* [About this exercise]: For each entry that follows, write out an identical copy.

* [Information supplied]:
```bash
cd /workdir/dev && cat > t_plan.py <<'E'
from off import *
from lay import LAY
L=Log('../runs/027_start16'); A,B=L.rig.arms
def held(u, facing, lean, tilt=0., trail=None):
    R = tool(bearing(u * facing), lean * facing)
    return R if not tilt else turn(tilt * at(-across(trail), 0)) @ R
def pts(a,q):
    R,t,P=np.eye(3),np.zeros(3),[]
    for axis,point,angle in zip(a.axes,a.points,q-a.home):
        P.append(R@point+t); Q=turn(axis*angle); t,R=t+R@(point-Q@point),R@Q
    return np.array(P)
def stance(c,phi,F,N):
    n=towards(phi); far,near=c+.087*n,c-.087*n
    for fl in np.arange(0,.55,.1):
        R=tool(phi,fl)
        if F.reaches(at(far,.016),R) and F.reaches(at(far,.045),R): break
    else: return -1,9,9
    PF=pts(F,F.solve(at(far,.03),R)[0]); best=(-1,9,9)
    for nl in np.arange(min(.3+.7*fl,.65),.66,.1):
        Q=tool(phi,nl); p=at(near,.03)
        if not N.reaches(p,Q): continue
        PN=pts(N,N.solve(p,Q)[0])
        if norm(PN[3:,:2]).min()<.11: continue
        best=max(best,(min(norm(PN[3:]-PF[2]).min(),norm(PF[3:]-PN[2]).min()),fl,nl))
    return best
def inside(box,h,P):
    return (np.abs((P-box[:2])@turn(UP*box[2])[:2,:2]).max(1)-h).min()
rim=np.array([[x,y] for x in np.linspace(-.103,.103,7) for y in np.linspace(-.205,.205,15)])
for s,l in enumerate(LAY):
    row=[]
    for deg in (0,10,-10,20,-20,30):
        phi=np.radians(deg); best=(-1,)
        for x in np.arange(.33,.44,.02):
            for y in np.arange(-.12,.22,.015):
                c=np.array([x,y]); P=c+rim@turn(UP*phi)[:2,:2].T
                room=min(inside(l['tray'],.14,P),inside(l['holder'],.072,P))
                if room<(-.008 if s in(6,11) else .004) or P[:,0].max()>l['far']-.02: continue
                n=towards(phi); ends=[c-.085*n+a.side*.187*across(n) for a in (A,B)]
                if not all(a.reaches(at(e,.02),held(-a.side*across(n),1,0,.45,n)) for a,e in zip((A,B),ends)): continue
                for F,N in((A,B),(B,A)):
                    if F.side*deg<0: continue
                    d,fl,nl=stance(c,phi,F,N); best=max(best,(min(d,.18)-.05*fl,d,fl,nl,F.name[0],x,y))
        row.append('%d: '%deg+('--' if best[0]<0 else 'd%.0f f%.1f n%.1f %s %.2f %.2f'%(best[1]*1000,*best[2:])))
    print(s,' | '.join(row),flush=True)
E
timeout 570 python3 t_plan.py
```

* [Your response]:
```bash
cd /workdir/dev && cat > t_plan.py <<'E'
from off import *
from lay import LAY
L=Log('../runs/027_start16'); A,B=L.rig.arms
def held(u, facing, lean, tilt=0., trail=None):
    R = tool(bearing(u * facing), lean * facing)
    return R if not tilt else turn(tilt * at(-across(trail), 0)) @ R
def pts(a,q):
    R,t,P=np.eye(3),np.zeros(3),[]
    for axis,point,angle in zip(a.axes,a.points,q-a.home):
        P.append(R@point+t); Q=turn(axis*angle); t,R=t+R@(point-Q@point),R@Q
    return np.array(P)
def stance(c,phi,F,N):
    n=towards(phi); far,near=c+.087*n,c-.087*n
    for fl in np.arange(0,.55,.1):
        R=tool(phi,fl)
        if F.reaches(at(far,.016),R) and F.reaches(at(far,.045),R): break
    else: return -1,9,9
    PF=pts(F,F.solve(at(far,.03),R)[0]); best=(-1,9,9)
    for nl in np.arange(min(.3+.7*fl,.65),.66,.1):
        Q=tool(phi,nl); p=at(near,.03)
        if not N.reaches(p,Q): continue
        PN=pts(N,N.solve(p,Q)[0])
        if norm(PN[3:,:2]).min()<.11: continue
        best=max(best,(min(norm(PN[3:]-PF[2]).min(),norm(PF[3:]-PN[2]).min()),fl,nl))
    return best
def inside(box,h,P):
    return (np.abs((P-box[:2])@turn(UP*box[2])[:2,:2]).max(1)-h).min()
rim=np.array([[x,y] for x in np.linspace(-.103,.103,7) for y in np.linspace(-.205,.205,15)])
for s,l in enumerate(LAY):
    row=[]
    for deg in (0,10,-10,20,-20,30):
        phi=np.radians(deg); best=(-1,)
        for x in np.arange(.33,.44,.02):
            for y in np.arange(-.12,.22,.015):
                c=np.array([x,y]); P=c+rim@turn(UP*phi)[:2,:2].T
                room=min(inside(l['tray'],.14,P),inside(l['holder'],.072,P))
                if room<(-.008 if s in(6,11) else .004) or P[:,0].max()>l['far']-.02: continue
                n=towards(phi); ends=[c-.085*n+a.side*.187*across(n) for a in (A,B)]
                if not all(a.reaches(at(e,.02),held(-a.side*across(n),1,0,.45,n)) for a,e in zip((A,B),ends)): continue
                for F,N in((A,B),(B,A)):
                    if F.side*deg<0: continue
                    d,fl,nl=stance(c,phi,F,N); best=max(best,(min(d,.18)-.05*fl,d,fl,nl,F.name[0],x,y))
        row.append('%d: '%deg+('--' if best[0]<0 else 'd%.0f f%.1f n%.1f %s %.2f %.2f'%(best[1]*1000,*best[2:])))
    print(s,' | '.join(row),flush=True)
E
timeout 570 python3 t_plan.py
```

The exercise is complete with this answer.